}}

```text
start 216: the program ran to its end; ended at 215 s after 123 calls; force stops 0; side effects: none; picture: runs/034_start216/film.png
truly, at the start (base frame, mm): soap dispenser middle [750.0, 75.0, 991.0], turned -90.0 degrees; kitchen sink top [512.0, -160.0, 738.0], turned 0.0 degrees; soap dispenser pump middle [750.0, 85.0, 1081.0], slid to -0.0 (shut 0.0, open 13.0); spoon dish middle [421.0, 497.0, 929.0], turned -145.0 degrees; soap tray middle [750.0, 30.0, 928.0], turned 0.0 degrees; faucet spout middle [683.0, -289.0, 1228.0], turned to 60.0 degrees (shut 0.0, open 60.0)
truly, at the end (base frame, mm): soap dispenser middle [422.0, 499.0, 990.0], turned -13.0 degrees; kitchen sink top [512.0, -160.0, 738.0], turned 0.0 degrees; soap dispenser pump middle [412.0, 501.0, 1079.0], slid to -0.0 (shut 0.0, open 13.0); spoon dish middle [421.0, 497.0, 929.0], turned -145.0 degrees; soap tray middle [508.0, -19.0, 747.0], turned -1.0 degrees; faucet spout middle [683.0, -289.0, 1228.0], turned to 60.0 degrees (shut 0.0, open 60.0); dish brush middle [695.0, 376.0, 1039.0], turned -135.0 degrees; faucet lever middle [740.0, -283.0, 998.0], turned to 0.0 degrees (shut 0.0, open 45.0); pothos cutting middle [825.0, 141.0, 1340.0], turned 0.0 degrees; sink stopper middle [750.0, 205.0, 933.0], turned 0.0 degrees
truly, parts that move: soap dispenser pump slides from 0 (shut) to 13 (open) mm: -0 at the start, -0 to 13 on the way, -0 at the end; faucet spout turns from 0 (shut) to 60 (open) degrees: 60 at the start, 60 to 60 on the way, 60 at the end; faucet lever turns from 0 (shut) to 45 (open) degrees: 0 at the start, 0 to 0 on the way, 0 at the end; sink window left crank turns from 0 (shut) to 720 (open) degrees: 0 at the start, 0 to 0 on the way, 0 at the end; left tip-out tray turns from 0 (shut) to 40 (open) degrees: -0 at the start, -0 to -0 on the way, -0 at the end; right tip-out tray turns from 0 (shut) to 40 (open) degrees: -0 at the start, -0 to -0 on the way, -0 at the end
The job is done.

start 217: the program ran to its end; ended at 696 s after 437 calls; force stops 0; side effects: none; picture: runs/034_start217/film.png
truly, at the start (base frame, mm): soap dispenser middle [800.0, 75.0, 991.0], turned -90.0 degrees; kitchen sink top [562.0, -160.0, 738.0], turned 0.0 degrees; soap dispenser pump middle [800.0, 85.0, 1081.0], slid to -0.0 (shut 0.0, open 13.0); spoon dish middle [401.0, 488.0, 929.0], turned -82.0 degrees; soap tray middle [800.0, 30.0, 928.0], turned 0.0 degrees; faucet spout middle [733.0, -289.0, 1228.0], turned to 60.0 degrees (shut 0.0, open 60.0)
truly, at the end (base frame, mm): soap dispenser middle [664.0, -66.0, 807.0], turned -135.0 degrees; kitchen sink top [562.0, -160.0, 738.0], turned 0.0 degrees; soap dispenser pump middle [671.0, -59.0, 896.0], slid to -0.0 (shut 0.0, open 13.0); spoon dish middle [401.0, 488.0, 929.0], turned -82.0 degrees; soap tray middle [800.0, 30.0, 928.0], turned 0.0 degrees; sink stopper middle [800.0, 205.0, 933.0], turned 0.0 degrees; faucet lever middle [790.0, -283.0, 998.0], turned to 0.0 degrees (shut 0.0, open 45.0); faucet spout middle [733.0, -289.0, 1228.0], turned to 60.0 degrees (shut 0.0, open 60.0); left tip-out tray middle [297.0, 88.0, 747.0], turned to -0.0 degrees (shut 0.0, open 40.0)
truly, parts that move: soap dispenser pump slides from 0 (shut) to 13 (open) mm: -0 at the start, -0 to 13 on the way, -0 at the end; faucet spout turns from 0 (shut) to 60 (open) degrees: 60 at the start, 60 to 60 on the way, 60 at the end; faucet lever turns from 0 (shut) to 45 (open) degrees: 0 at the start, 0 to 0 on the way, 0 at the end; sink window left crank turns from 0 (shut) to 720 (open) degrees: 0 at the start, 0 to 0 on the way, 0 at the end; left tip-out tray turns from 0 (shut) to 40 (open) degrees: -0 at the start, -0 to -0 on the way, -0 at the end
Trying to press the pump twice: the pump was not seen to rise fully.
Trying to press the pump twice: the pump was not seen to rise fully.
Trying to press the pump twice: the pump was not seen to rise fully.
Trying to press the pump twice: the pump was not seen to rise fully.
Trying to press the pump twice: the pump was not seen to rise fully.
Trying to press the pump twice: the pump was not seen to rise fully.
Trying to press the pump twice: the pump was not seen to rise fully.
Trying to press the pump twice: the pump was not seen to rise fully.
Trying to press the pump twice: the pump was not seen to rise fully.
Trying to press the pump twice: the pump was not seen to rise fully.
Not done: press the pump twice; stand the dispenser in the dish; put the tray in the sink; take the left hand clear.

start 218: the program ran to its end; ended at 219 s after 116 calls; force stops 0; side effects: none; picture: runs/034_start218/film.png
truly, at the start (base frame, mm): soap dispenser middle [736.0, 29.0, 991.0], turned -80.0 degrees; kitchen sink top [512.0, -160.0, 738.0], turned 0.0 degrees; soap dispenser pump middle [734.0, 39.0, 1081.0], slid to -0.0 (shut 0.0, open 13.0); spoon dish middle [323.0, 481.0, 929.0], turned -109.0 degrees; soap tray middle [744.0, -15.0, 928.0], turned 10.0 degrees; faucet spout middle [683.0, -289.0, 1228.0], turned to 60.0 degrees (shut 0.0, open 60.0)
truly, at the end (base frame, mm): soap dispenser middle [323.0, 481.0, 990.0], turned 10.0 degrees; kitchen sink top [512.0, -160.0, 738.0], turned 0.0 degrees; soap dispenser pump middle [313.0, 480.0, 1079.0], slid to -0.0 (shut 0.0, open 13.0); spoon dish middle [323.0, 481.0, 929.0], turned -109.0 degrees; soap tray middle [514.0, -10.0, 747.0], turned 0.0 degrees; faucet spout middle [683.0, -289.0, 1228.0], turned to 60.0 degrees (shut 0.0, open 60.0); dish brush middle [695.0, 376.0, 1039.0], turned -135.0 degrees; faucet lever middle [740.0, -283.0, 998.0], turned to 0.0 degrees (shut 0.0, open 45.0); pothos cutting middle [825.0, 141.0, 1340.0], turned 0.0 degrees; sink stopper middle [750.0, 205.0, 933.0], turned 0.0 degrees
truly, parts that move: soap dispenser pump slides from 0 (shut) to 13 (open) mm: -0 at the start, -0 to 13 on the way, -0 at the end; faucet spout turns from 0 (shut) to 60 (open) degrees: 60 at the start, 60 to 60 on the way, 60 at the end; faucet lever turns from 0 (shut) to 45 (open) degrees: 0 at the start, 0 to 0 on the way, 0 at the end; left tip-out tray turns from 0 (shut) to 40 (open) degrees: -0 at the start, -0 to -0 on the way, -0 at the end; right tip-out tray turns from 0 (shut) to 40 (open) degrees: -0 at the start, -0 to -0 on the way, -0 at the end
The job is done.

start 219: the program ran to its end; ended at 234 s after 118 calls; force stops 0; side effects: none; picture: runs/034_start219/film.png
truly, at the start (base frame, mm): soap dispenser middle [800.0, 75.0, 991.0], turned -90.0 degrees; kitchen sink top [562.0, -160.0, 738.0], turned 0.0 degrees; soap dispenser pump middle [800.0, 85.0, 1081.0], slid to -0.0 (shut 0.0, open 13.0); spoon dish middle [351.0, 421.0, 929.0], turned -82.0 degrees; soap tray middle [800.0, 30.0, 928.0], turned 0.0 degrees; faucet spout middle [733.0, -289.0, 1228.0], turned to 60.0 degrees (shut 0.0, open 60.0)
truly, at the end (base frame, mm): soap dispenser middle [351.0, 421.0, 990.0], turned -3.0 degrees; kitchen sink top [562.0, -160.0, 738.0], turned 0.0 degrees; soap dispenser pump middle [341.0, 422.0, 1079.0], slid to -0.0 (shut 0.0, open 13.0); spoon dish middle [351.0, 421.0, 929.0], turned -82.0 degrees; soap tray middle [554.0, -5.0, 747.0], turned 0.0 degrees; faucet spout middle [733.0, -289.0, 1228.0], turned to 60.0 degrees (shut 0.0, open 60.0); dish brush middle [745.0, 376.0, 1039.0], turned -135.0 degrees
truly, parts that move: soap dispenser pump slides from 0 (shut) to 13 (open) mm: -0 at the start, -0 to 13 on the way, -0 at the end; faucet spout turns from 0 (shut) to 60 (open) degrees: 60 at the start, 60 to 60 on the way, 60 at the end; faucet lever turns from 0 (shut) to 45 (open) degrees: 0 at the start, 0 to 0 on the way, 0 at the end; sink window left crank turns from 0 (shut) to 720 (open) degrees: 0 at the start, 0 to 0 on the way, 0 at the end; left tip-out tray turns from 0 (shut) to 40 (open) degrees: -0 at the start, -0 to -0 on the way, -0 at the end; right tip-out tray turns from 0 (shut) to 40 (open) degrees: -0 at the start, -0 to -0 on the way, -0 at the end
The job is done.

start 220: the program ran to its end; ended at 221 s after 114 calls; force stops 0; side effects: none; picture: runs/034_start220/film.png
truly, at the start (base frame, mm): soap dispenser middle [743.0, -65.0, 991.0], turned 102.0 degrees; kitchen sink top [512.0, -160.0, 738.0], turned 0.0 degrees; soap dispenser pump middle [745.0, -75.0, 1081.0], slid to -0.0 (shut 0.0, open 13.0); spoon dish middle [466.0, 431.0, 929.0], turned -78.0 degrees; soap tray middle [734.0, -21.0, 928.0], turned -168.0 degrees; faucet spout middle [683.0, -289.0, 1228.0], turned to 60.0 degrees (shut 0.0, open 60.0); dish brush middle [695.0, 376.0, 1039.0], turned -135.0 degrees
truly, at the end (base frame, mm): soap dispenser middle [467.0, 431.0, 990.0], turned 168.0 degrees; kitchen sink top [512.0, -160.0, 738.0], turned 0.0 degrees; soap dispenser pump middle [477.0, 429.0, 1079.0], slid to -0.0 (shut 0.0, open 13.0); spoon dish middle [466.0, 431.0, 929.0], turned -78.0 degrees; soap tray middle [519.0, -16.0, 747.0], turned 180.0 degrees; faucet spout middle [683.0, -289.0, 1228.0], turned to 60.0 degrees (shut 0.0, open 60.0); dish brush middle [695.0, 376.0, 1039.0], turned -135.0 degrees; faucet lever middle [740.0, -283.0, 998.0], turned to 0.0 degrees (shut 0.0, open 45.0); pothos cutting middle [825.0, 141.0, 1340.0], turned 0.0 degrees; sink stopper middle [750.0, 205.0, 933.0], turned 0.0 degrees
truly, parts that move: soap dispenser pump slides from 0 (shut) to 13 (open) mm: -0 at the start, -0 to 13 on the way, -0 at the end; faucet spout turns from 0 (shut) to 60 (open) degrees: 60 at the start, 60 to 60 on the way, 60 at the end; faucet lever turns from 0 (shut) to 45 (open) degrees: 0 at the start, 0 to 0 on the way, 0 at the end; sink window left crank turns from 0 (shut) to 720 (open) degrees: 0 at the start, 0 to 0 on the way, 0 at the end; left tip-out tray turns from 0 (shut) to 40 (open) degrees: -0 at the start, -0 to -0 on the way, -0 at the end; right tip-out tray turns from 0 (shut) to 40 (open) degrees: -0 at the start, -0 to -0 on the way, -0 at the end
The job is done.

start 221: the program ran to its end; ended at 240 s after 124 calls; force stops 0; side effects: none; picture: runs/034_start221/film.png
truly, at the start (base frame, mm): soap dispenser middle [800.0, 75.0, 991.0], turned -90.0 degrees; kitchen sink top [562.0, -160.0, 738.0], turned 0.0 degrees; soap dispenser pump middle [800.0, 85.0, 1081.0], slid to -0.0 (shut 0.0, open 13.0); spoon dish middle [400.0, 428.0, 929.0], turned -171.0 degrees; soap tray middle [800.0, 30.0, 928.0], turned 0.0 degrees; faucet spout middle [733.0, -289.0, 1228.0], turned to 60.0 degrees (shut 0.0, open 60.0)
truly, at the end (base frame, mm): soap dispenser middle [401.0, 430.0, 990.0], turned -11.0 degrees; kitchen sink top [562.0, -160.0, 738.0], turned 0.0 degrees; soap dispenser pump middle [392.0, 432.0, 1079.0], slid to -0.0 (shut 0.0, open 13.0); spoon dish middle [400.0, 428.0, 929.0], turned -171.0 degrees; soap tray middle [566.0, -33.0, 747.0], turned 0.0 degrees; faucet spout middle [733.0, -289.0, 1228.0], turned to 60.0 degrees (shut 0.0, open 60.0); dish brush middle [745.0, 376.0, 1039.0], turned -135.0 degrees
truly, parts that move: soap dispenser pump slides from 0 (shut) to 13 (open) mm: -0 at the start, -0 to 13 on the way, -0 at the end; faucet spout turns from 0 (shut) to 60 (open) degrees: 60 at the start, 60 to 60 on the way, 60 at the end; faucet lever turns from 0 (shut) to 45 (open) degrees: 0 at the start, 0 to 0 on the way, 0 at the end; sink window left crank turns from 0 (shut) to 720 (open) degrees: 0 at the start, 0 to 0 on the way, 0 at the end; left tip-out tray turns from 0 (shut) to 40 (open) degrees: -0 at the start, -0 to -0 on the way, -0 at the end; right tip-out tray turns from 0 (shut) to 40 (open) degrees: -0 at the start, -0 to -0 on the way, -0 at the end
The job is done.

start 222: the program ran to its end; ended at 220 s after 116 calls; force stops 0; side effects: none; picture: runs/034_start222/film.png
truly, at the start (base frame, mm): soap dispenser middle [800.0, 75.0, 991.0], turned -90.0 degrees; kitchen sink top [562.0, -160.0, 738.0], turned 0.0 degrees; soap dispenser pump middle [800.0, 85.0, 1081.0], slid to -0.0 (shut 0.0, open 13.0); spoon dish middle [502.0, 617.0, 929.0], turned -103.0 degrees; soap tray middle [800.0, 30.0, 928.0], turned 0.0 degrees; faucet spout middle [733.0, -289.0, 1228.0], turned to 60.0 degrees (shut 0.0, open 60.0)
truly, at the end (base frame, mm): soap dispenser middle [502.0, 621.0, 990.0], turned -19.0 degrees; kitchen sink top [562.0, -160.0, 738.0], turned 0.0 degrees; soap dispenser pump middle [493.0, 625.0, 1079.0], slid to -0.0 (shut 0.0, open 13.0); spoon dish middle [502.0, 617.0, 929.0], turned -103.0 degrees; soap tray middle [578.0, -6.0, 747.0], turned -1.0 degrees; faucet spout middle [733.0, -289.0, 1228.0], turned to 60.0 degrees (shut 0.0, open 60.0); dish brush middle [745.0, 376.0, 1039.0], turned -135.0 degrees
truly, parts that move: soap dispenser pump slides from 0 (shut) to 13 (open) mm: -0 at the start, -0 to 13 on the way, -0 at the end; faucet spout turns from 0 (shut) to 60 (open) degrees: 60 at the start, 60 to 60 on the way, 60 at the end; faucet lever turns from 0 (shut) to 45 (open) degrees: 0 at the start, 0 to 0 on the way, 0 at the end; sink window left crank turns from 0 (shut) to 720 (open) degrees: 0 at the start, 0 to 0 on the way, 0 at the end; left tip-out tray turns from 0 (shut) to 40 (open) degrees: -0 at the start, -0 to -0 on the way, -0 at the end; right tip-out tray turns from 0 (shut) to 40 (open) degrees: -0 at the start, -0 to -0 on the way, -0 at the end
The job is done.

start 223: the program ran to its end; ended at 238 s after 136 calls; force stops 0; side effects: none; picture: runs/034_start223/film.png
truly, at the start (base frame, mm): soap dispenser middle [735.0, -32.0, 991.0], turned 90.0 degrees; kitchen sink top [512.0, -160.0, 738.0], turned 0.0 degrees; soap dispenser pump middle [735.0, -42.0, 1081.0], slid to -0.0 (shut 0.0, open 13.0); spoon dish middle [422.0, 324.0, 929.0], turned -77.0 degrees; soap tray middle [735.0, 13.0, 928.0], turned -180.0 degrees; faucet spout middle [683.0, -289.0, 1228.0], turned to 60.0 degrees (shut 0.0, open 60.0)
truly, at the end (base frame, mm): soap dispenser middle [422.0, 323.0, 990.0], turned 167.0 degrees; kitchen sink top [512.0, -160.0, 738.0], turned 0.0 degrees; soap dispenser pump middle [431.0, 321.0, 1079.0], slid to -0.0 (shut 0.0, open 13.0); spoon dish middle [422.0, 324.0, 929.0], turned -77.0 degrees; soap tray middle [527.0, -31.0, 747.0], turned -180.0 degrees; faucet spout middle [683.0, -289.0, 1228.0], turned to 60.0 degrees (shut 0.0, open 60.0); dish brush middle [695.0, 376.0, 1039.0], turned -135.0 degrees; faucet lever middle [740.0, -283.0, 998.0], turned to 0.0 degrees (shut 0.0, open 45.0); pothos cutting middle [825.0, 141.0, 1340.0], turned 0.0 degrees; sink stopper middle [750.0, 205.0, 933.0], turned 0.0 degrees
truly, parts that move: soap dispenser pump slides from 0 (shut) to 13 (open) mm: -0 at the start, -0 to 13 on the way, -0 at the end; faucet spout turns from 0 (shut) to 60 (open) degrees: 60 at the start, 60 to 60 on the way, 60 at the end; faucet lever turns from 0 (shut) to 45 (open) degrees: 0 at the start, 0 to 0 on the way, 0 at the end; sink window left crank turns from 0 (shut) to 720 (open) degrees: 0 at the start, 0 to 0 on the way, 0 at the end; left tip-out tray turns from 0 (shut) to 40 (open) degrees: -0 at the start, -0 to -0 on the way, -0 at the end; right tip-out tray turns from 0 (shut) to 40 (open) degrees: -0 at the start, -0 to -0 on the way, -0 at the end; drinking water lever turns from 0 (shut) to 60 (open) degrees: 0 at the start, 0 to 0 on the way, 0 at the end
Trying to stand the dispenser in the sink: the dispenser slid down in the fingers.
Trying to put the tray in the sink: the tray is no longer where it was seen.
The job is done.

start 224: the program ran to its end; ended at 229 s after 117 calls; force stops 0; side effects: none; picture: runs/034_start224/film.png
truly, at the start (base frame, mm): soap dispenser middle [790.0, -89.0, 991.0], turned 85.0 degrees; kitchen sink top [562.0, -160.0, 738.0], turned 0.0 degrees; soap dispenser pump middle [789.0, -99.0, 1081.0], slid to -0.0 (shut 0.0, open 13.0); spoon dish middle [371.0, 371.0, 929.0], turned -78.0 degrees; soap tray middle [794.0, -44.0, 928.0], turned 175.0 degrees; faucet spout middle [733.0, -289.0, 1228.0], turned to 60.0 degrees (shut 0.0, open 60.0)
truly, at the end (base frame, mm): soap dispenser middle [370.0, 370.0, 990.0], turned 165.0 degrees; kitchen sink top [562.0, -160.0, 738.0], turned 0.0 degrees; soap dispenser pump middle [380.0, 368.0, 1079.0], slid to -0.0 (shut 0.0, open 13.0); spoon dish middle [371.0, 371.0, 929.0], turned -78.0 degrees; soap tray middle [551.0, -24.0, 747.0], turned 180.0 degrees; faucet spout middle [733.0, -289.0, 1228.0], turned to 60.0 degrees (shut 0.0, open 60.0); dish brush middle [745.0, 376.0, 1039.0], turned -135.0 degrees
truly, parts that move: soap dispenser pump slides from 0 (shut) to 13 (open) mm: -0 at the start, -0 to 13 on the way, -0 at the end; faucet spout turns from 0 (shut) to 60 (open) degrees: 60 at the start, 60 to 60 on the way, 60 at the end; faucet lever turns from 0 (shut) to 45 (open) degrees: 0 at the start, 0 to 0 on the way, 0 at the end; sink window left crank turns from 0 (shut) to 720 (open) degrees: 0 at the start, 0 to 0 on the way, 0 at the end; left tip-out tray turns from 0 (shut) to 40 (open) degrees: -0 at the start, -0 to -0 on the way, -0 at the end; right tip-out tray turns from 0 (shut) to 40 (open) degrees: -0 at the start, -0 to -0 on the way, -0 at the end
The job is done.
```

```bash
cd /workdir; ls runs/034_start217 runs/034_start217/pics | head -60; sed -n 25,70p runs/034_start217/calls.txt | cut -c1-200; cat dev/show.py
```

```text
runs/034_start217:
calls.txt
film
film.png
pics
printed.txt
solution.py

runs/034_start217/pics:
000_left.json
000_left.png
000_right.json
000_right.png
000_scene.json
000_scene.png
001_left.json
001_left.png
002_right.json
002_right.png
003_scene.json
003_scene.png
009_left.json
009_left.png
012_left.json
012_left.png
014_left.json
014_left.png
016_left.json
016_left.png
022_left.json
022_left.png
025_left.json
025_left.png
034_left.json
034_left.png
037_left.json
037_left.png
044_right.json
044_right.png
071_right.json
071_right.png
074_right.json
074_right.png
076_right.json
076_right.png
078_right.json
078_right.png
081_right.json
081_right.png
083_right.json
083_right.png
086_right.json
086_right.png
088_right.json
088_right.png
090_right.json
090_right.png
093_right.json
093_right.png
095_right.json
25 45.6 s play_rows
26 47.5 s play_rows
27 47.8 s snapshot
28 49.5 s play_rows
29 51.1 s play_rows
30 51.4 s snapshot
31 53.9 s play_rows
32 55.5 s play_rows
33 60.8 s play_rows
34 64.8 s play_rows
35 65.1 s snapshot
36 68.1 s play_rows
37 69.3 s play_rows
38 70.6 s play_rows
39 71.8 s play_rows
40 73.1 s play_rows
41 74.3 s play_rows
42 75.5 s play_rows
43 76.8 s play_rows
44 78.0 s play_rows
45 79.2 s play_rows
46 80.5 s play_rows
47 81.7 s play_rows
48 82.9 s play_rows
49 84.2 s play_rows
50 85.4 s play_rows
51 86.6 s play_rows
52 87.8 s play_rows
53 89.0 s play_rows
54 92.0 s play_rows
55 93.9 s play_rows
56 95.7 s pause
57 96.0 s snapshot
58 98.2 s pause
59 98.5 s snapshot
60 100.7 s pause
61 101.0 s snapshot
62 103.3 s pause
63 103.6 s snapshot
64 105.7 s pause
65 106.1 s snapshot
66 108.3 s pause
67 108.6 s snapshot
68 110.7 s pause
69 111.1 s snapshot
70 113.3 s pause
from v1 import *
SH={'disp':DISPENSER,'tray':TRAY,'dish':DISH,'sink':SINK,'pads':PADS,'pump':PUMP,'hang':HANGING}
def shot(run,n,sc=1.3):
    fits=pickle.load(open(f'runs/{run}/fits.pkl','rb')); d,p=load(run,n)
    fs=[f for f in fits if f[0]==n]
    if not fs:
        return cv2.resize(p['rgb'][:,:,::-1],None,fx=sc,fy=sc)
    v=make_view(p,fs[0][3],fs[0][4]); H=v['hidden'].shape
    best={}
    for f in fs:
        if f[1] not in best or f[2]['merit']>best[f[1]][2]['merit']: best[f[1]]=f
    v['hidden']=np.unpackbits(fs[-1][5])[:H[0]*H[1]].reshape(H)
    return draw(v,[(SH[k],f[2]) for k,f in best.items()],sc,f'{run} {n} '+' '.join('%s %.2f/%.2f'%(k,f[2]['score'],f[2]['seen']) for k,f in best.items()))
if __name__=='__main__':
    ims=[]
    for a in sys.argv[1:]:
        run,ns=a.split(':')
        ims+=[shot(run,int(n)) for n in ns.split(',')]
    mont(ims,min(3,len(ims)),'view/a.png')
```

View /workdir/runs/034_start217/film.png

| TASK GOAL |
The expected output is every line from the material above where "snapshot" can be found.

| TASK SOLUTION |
27 47.8 s snapshot
30 51.4 s snapshot
35 65.1 s snapshot
57 96.0 s snapshot
59 98.5 s snapshot
61 101.0 s snapshot
63 103.6 s snapshot
65 106.1 s snapshot
67 108.6 s snapshot
69 111.1 s snapshot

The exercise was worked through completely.